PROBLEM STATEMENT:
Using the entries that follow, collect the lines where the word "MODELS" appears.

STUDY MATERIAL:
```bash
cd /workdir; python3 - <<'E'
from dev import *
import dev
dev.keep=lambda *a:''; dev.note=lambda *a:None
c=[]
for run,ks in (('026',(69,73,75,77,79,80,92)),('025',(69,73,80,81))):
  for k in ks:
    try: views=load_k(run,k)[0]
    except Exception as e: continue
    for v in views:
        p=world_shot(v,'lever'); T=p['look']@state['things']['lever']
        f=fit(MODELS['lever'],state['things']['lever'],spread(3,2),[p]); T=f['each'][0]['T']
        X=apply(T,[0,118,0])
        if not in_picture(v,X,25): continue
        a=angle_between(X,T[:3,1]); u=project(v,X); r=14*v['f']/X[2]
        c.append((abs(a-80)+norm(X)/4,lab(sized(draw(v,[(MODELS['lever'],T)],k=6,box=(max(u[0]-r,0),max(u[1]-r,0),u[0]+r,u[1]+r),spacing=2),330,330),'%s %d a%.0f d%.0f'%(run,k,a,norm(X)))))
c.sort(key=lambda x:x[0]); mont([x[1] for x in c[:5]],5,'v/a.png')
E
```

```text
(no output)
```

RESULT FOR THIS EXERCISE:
        f=fit(MODELS['lever'],state['things']['lever'],spread(3,2),[p]); T=f['each'][0]['T']
        c.append((abs(a-80)+norm(X)/4,lab(sized(draw(v,[(MODELS['lever'],T)],k=6,box=(max(u[0]-r,0),max(u[1]-r,0),u[0]+r,u[1]+r),spacing=2),330,330),'%s %d a%.0f d%.0f'%(run,k,a,norm(X)))))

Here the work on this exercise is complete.